With the abjuration of Henry IV. doubtless ended the prospect of Calvin's system obtaining as the universal religion in France. The Huguenots were, by a series of iniquitous usurpations, cruelly oppressed; left without money, without leaders, and without political influence. They had no ecclesiastical officers carrying a sufficient weight and dignity to sustain their cause, none to protect their rights, or to preserve this unfortunate people from gradual obliteration. Thus Romanism went on working out its ruinous consequences, until the tremendous convulsion of the great Revolution. Afterwards, when Buonaparte collected together the scattered elements of order and society, he re-established the Roman Catholic religion, and with it Protestantism; the former curtailed of its prerogatives, the latter increased and strengthened in its influence. We learn, by a passage in Las Cases' Memoirs, his predeliction for establishing Protestantism as the universal religion in France; but we feel that what then was wanting to that end, is what Protestantism had been deficient in before, namely, the sanction of spiritual descent, the authority and succession of the primitive Church: and this is what is still wanting to give it the position it ought to occupy, and to confer upon it to any unity of faith or of action.

VOL. VIII.--E E

The founders of the system under consideration maintained the right of independent setting apart," without any transmitting of the apostolic authority, and (notwithstanding one or two sentences of regret, doubtless very sincere, on the part of Calvin, at the loss of Episcopacy,) it does not appear that they ever sought to obtain that proper commission. They were satisfied with their own authority; they cut themselves off and separated themselves from the fellowship of that body which, by the right of orders, and through the episcopal institution, essentially composed and continued the visible universal Church. They saw the result, and had to endure the consequences. Nor would it be wondered at, if there were some pasteurs to be found, who may be convinced in their hearts that it is by apostolic order alone that their Churches can be rescued from their present lamentable state?

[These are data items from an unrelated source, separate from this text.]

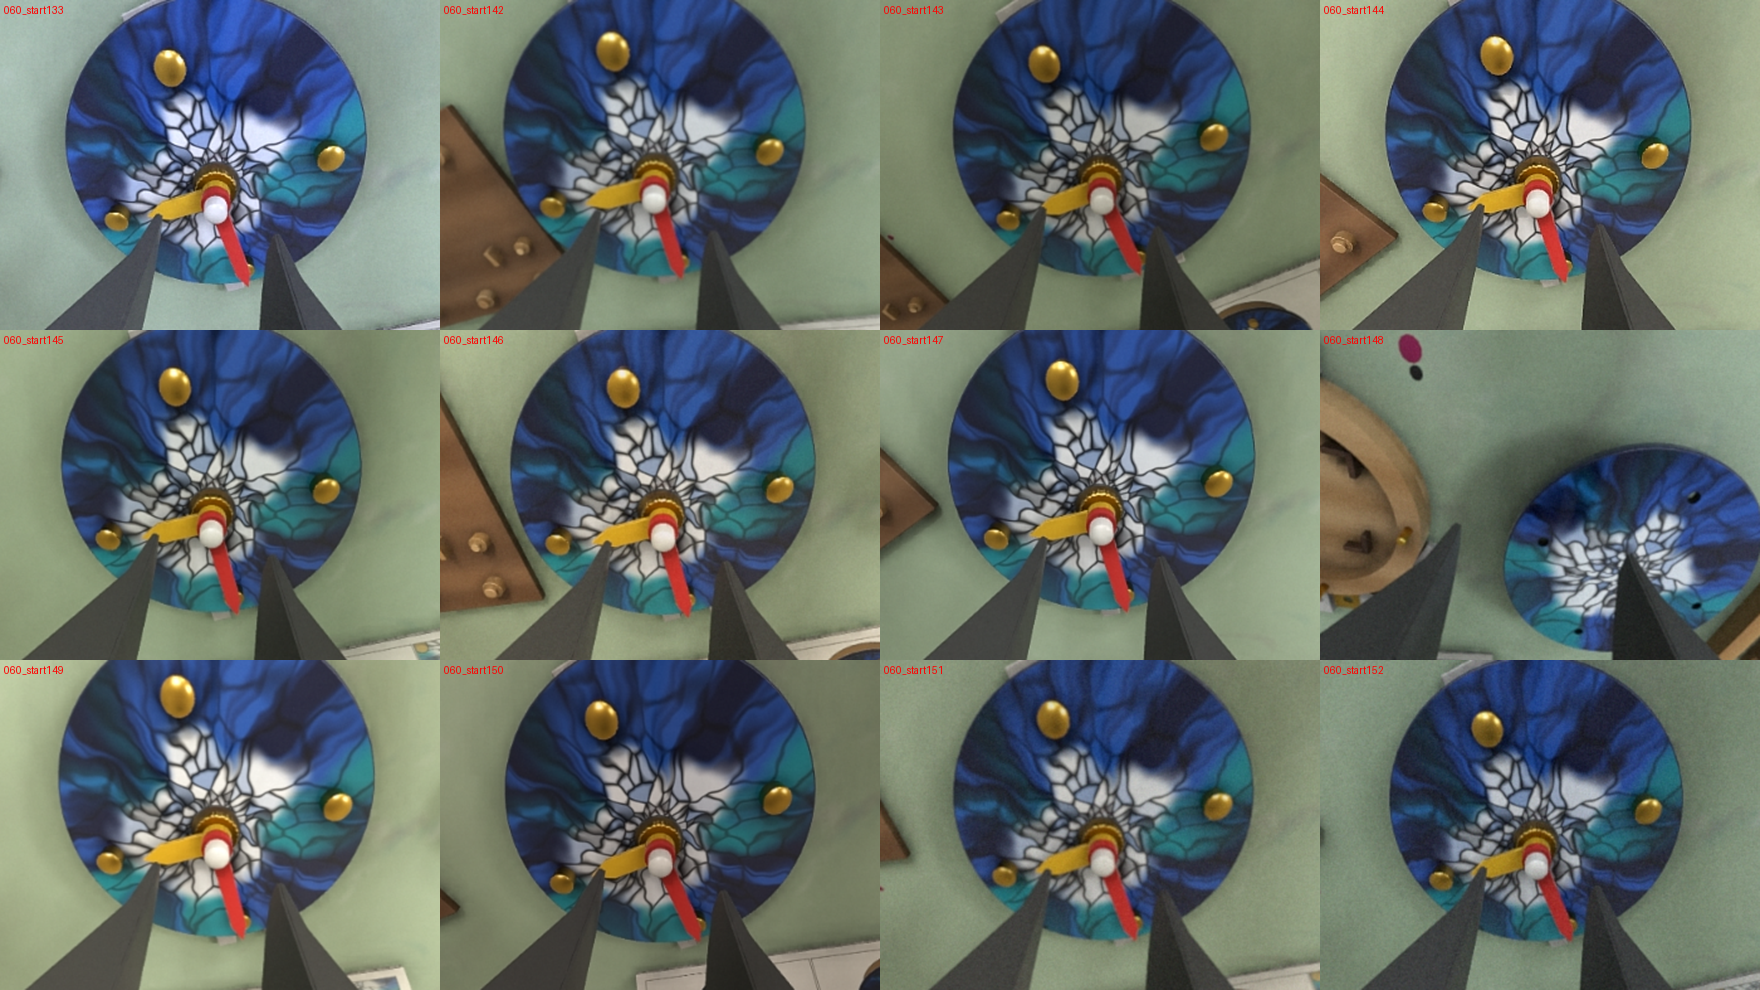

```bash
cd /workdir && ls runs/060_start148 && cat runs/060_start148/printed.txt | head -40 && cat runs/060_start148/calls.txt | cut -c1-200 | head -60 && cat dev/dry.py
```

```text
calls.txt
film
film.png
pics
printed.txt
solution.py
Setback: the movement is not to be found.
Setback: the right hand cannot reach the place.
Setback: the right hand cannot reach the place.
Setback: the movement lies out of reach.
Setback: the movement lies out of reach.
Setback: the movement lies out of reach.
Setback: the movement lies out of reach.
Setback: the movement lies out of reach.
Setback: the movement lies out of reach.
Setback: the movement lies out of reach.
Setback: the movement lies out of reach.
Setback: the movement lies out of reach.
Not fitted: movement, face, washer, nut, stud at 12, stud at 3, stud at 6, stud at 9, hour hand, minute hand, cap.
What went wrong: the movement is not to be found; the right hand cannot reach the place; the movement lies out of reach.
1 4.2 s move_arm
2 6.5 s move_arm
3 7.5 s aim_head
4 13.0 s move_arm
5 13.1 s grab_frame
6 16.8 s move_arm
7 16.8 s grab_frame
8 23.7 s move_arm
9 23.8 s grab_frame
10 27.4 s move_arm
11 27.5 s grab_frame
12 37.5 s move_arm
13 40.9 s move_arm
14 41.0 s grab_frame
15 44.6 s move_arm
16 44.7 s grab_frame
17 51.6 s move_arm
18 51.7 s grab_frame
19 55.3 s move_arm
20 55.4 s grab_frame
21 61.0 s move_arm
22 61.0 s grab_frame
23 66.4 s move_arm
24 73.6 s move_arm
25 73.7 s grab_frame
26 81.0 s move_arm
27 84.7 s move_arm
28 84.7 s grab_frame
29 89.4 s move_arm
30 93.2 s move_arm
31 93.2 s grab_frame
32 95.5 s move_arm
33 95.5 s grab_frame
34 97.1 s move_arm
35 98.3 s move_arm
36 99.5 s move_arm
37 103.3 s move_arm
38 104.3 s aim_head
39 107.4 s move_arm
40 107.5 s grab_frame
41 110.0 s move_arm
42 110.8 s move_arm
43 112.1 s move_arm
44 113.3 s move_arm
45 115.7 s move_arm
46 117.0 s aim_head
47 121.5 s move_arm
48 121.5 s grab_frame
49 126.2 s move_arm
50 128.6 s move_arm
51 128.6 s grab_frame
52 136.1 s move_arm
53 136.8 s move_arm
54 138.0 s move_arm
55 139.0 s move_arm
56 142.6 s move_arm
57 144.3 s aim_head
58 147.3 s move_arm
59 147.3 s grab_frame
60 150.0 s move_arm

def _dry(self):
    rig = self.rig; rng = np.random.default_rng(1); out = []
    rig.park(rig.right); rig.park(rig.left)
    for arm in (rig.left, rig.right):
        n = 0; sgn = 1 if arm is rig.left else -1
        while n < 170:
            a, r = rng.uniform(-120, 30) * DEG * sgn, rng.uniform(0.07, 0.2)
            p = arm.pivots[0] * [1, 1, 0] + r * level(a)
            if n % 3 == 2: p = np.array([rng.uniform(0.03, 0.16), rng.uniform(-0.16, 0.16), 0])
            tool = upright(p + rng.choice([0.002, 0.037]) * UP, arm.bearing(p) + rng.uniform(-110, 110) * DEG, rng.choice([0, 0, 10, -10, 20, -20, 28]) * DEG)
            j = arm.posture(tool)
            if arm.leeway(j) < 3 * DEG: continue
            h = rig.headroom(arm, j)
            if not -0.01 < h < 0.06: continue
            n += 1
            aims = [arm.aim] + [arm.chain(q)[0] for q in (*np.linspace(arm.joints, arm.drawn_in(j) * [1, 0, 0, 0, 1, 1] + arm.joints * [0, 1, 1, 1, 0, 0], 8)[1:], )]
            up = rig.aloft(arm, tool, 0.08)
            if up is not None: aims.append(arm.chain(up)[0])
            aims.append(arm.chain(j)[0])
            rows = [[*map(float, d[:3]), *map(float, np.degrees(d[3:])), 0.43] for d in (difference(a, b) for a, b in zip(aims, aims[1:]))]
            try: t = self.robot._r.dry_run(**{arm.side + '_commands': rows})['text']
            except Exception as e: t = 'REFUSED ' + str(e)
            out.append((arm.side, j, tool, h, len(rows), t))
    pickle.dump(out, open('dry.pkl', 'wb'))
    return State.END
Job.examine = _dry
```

In the mean while the Separatists, it appears, are signing and adopting the Confession de Foi de la Rochelle, which the Nationalists repudiate as being in its feeling bitter and hostile, in its doctrine exclusive and ultra-Calvinistic, even to reprobation, therefore in no way adapted to the present state of mind and of society in France.

And lamentably does this discussion evidence the absence of some recognised standard of belief. The discussion which began upon points of administration, has gradually shifted its ground to points of doctrine, disclosing to us the most distressing divisions of opinion in the Protestant body. In this chaos of sentiment, where the language of piety is constantly, as it were, traditionally used-while, often, it is but too evident that true faith or true charity are deficient, it is truly painful to be obliged to notice, that those who would advocate the interests of order and discipline should at the same time come so deplorably short in the orthodox doctrines of the universal Church. That, while maintaining the right of private judgment and of individual interpretation in as unlimited and crude a manner as can be conceived, they should afford such a deplorable example of its results.* May not the truth be that they have been driven into these errors by contemplating those exclusive doctrines established at the time of the Reformation, to the neglect of those held by the primitive Church?

It is certainly not a little remarkable, however, that we should

* Another feature displayed in this controversy is, that courtesy, real liberality, and gentlemanlike feeling are found with those who are the supporters of an Established Church; while narrowness, bitterness, denunciation and morgue, are on the side of the Separatists, who would style themselves liberals par excellence.